The first tale in the book is Speakeasy, set in the days of Prohibition, confirming the author's fondness for hidden bars, taverns, dives, harbors, seen as places where everyone can be a different person and clandestine sex is consumed. Her comics have a Thirties feeling and bring us back to the Great Depression, fitting in the period between The Great Gatsby and the Beat Generation. However the most of them isn't focused on a single theme, since E.A. Bethea has the unique ability to create free-form pieces, starting in one way and veering off in a completely different direction. And it's also unique her skill to give a melancholy and sometimes romantic form to her usual prosaic situations, as in Shaky, Makeshift Bridges, a love story between a prostitute and his client that among pimps, drugs and joyrides ends in this way: "When you wanted to leave me, you riddled me with questions of which I could provide no answer: does water have taste? Green or blue? Knife or fork? I was at a loss. I wanted to say both, but knew I was wrong. Now my eyes are slits and I am riding down a long bridge over black water. You are my destination and you are either very far or very close. Tell me, which is it? Have I chosen the right bridge or will I wake up without you, thrashing through wild waters & wreckage?". The images, the rhythm and the assonances give strenght and evocative capacity to the text.
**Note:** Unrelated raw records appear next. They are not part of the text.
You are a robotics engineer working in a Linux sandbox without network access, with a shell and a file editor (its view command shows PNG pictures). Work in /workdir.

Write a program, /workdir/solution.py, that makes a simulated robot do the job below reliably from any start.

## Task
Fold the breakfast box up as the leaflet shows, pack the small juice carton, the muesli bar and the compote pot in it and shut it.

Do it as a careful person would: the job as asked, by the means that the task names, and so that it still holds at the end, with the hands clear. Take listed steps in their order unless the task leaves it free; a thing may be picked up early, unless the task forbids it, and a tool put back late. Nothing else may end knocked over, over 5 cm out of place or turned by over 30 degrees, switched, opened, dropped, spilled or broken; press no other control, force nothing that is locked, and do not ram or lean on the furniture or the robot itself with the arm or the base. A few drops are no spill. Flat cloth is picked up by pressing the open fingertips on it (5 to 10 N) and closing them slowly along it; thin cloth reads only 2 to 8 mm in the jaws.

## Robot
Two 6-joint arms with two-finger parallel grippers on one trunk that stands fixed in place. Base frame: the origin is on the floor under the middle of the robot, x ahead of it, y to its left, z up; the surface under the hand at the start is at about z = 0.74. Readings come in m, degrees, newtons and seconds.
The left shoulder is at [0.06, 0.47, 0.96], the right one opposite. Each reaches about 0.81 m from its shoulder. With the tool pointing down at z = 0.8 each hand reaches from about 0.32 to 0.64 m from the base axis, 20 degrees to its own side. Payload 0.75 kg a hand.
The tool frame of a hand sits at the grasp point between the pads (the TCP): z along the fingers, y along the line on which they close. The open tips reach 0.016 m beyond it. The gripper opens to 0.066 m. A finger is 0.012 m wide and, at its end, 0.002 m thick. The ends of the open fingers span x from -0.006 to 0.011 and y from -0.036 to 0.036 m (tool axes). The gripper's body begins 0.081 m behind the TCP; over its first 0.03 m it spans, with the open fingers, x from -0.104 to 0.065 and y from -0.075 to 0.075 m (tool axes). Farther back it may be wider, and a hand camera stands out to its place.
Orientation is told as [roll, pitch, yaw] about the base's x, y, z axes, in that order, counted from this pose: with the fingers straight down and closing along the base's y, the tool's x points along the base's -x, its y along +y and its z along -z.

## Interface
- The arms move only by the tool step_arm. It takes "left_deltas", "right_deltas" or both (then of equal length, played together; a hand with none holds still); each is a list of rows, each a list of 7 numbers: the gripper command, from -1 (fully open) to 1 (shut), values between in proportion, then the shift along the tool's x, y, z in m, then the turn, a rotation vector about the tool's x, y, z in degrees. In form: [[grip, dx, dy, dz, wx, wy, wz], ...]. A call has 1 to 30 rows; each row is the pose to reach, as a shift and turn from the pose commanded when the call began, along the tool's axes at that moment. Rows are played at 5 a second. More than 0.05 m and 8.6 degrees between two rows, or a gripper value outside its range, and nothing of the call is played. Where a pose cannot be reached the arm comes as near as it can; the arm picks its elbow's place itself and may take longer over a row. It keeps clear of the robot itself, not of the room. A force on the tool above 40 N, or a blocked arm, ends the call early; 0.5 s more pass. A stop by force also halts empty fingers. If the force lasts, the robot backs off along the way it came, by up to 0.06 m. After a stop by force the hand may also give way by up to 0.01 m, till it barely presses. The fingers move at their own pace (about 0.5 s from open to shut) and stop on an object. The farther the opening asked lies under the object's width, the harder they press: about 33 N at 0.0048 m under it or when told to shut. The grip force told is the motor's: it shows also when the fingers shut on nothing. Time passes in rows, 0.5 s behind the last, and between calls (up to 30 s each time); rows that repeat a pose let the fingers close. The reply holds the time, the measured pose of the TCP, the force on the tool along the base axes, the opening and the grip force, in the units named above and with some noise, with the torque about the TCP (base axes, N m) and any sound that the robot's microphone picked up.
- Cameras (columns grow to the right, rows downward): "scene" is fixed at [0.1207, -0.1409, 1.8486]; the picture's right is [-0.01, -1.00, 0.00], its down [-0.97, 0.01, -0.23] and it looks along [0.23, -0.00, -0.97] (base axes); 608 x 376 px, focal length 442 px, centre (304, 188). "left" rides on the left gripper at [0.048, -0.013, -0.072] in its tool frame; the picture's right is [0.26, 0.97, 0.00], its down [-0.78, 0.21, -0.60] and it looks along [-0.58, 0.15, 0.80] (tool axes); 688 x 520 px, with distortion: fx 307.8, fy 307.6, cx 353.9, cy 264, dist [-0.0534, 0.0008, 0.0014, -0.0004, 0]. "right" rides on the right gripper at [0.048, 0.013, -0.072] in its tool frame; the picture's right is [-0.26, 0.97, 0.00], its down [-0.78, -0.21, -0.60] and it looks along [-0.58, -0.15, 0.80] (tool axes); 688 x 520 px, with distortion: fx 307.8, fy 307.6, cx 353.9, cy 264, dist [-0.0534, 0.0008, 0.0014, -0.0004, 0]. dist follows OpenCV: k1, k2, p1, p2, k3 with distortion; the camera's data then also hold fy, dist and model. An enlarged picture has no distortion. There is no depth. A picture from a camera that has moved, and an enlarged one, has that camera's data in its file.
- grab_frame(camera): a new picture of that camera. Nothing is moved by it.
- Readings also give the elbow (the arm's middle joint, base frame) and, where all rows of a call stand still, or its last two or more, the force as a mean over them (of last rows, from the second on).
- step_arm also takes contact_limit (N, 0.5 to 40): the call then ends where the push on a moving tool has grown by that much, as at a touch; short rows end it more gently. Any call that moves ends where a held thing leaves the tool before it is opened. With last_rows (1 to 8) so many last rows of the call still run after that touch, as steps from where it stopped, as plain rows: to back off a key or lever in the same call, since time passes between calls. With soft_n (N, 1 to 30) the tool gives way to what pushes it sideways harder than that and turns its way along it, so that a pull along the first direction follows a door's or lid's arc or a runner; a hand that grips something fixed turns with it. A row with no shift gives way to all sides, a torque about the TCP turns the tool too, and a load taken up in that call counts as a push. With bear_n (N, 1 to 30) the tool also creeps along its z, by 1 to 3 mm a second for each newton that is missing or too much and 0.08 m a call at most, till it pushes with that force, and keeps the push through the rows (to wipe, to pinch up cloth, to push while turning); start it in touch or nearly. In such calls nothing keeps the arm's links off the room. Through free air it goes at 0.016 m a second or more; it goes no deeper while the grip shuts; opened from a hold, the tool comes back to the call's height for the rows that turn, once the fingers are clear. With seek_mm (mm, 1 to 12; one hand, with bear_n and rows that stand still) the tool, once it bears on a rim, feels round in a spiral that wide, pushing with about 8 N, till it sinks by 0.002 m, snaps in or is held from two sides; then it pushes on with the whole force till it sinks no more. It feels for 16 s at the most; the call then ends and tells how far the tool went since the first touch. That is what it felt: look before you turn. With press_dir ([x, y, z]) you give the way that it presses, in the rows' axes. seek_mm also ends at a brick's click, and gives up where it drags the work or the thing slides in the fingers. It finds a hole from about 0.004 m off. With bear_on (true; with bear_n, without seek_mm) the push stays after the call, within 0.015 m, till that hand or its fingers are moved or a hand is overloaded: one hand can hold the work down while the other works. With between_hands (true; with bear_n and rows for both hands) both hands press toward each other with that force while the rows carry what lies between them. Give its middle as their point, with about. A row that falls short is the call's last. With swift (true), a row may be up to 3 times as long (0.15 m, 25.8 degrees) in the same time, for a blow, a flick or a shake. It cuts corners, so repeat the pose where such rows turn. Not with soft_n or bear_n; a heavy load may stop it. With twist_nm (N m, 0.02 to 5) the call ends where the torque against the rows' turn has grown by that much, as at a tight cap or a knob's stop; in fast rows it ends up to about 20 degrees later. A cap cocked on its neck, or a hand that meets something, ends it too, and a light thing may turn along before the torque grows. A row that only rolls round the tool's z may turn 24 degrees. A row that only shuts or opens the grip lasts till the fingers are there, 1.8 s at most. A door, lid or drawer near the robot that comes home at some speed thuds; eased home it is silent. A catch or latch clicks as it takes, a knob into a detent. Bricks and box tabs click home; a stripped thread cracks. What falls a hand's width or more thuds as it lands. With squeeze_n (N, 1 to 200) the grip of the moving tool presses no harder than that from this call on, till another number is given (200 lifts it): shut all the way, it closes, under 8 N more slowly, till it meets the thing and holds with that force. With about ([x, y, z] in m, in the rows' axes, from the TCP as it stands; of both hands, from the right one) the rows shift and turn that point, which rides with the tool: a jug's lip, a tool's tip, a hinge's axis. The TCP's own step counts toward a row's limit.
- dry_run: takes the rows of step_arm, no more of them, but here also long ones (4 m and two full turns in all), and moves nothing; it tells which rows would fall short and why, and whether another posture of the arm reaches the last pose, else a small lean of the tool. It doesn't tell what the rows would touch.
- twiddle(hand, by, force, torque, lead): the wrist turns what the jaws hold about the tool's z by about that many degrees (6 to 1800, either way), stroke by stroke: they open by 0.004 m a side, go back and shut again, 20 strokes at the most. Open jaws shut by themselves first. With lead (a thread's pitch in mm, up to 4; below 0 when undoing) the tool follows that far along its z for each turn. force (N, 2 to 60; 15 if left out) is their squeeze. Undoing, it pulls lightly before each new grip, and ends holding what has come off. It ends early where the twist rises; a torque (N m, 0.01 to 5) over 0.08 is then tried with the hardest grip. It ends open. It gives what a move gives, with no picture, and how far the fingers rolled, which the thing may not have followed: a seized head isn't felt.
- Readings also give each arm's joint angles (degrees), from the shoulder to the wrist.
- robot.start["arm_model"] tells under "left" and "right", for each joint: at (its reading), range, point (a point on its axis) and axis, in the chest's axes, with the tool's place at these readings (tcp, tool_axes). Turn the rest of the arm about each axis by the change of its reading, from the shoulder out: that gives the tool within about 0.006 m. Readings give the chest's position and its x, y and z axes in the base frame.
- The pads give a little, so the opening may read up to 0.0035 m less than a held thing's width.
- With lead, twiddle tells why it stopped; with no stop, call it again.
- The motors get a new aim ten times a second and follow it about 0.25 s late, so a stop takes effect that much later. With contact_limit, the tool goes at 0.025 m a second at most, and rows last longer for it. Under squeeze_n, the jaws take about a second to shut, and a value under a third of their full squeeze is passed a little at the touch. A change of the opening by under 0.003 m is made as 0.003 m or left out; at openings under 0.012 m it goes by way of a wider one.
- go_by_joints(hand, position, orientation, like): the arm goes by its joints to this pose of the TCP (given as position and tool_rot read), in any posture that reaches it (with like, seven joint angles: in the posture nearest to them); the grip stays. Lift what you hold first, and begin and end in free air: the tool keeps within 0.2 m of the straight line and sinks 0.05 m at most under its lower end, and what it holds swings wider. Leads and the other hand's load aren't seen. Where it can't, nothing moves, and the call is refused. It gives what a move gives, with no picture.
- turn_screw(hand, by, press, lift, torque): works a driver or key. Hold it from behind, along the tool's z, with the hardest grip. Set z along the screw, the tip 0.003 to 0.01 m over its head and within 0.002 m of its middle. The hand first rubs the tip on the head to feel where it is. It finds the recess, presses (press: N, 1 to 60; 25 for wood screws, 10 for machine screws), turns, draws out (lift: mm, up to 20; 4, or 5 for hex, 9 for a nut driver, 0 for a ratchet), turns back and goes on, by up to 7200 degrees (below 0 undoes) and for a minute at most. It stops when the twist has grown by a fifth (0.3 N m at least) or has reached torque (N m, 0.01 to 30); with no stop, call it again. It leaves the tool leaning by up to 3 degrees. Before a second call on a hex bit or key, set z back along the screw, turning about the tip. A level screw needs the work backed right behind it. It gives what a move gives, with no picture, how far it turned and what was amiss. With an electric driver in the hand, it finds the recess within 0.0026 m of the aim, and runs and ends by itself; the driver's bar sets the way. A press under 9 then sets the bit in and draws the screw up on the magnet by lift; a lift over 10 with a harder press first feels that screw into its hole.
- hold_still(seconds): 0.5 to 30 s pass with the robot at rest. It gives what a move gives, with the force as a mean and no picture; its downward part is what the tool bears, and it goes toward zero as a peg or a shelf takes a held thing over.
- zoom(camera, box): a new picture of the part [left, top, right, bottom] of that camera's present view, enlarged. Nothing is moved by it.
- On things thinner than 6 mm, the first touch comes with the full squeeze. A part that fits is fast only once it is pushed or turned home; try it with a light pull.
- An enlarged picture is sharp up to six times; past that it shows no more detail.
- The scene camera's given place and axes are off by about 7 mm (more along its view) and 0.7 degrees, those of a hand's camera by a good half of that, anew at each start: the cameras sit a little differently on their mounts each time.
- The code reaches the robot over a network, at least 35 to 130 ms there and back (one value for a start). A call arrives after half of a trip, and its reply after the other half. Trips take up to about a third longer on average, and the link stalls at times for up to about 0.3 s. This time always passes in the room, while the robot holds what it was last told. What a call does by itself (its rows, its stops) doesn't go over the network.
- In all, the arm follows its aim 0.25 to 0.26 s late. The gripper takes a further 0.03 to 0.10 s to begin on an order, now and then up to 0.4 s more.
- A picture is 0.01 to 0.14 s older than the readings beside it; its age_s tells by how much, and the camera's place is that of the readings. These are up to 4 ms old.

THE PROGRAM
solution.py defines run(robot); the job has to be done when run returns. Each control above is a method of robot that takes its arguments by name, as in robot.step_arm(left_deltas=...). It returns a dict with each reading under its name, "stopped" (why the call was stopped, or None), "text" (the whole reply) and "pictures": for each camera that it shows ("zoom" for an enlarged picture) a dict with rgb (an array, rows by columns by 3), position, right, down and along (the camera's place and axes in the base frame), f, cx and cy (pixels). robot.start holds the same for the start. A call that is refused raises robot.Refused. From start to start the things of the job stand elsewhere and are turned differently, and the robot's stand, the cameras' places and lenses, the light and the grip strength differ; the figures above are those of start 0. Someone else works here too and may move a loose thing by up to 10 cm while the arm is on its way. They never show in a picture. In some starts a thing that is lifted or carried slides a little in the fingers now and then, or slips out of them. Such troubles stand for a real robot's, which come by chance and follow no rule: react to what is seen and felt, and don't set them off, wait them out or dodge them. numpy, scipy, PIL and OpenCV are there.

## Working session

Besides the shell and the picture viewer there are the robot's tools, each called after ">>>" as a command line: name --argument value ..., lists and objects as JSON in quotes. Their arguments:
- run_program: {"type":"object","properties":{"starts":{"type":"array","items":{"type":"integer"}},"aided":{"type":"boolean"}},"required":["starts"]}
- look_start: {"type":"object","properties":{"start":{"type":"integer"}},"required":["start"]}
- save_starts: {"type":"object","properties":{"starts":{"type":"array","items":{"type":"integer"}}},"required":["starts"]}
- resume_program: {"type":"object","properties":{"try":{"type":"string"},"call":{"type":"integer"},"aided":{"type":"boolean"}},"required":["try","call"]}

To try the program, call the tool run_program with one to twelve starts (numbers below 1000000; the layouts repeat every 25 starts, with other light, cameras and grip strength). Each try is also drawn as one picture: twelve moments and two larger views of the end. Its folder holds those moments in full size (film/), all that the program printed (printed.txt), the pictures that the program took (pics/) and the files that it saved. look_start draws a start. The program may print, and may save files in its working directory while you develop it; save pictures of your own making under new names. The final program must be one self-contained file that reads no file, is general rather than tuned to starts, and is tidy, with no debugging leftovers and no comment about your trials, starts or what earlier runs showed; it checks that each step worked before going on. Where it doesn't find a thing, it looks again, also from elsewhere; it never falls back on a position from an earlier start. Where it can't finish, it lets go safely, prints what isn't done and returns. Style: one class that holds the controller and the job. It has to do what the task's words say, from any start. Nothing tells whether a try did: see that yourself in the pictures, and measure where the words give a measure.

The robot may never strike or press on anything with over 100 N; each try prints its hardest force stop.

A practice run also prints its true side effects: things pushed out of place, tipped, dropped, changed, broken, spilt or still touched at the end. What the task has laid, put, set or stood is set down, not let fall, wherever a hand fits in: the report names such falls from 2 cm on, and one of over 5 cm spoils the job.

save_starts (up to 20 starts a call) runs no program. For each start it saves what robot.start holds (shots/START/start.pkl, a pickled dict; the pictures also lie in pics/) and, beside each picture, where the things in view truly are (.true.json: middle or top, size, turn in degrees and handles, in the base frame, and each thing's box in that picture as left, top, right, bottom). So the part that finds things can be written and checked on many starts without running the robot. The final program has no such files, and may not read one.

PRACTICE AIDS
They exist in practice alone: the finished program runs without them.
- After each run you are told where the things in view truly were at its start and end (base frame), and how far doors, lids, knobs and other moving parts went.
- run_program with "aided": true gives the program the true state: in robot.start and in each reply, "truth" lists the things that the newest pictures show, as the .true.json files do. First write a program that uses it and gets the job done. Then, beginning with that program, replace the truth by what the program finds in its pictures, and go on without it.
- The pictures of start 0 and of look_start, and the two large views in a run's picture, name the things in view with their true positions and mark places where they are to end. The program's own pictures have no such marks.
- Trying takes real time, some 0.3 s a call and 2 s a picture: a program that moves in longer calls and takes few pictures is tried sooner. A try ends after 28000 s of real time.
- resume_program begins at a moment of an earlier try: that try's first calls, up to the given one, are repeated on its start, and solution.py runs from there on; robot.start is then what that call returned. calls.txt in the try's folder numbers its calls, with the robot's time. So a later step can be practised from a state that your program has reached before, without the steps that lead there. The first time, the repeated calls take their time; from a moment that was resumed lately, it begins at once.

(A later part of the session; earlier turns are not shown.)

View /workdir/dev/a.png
Sometimes the lyricism becomes a poetic manifesto, as in Art Brut, where the artist describes herself as a "non-professional", "psychotic", an "amateur graffiti-writer". But in her comics the technique isn't important as the urgency to express herself, giving vitality to the drawings. Bethea's line is also improving year after year, so if in Bed & Board and My Days at Sea - both dated 2000 and dominated by a white background - the drawings are naive and sketchy, pieces like the same Shaky, Makeshift BridgesParchman Farm and Uncorking are more refined and detailed. From an aesthetic point of view the best results are in some full page illustrations, as A Depraved Murderess Drowning Her Husband, drawn in a Nineteenth century style, and the visionary The Babushka Lady. And Smoking Between the Cars, a new page published recently on her website, presents an interesting use of ink, expanding the horizons of Bethea's art.





I started writing this profile months ago, after reading the Domino books anthology. In the meantime I read Bethea's Illustrated and I revised and rewrited this text a lot of times. I don't know if I managed to describe E.A. Bethea's art and how much I appreciate it. Scott Longo of Sonatina Books did definitely better in his Tusen Hjärtan Stark review. In these months I also spoke to the same Elizabeth (her first name) through email. She mentioned among her influences David Collier and Aline Kominsky Crumb, told me that before his premature death in 2011 Gerard Smith of TV On The Radio had the idea of publishing Bethea's Illustratedthat her background is poetic and that she never took drawing lessons. While I was writing these words, Elizabeth contributed with some illustrations to the literary magazine No Tokens, with works also by writers such as Rick Moody and George Saunders, and to Suspect Device #4, where she is alongside the best American underground cartoonists. And she is always working to her comics, which will be collected in a new anthology one day.